Екатерина Гилева[467]. Между исследованием и мифотворчеством (на примере документальной прозы)

Я приступаю к этой работе как филолог и писатель. На фоне множества работ о дихотомии мышления и бытия эта статья может казаться наивной. Так оно и есть. В конце концов, противоположность содержания и формы – известное обстоятельство, относящееся к числу непреодолимых. Применительно к вербальным практикам суть этого обстоятельства весьма лаконично выражает известная строка Ф.И. Тютчева «Мысль изреченная есть ложь» из стихотворения Silentium. Предмет моего интереса – возможность преодоления ложного характера «изреченной мысли» в исследовательской деятельности посредством обличения ее результатов в форму документальной прозы. Пусть эта работа станет своеобразным публичным упражнением в автоэтнографии.

Стоит сказать, что к написанию этой статьи меня побудили сомнения и размышления, возникшие в ходе работы над двумя проектами, каждый из которых подразумевал анализ биографических интервью.
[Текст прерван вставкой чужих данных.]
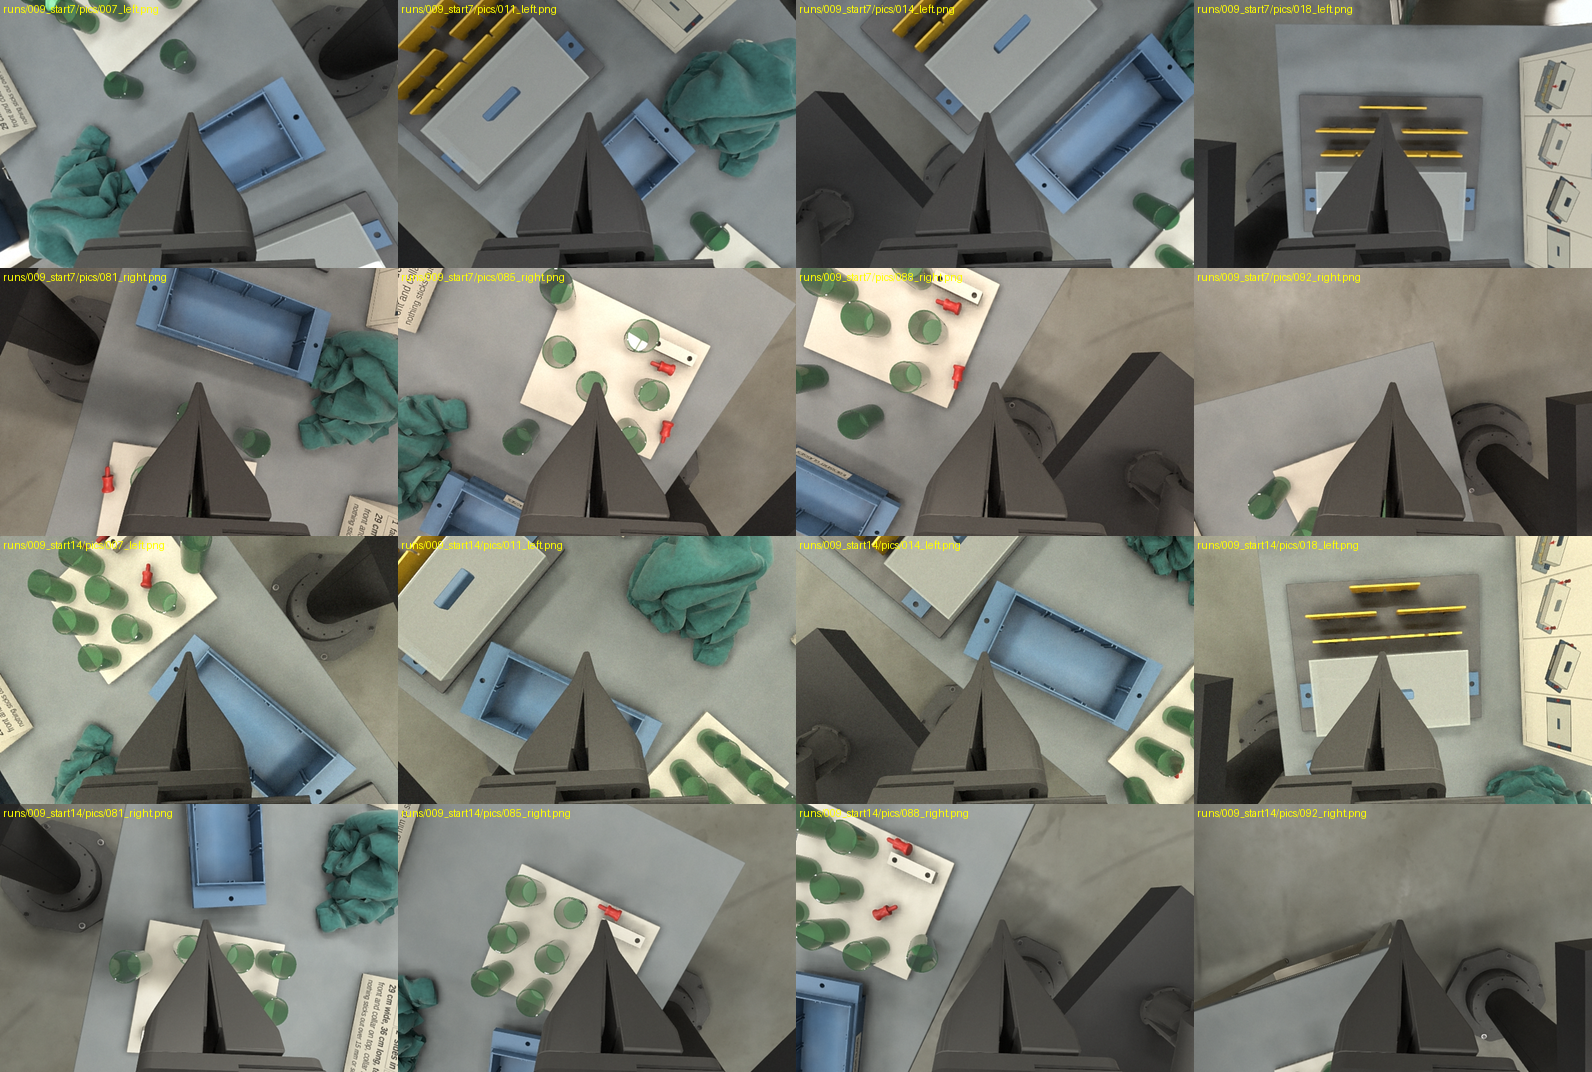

Полагаю, в самом начале статьи мне следует признаться и в том, что ее заголовок был бы ближе к ее содержанию, если бы открывался выражением «Между лажей и ложью» (при этом «лажей» я называю «обман, плутовство, надувательство, мошенничество»[468] в научном исследовании, а словом «ложь» – намеренное искажение фактов действительности во благо произведения документальной прозы). Это же как нельзя лучше выражает мое нынешнее положение и сомнения, которые возникают при попытке представить результаты научного исследования в форме документальной прозы.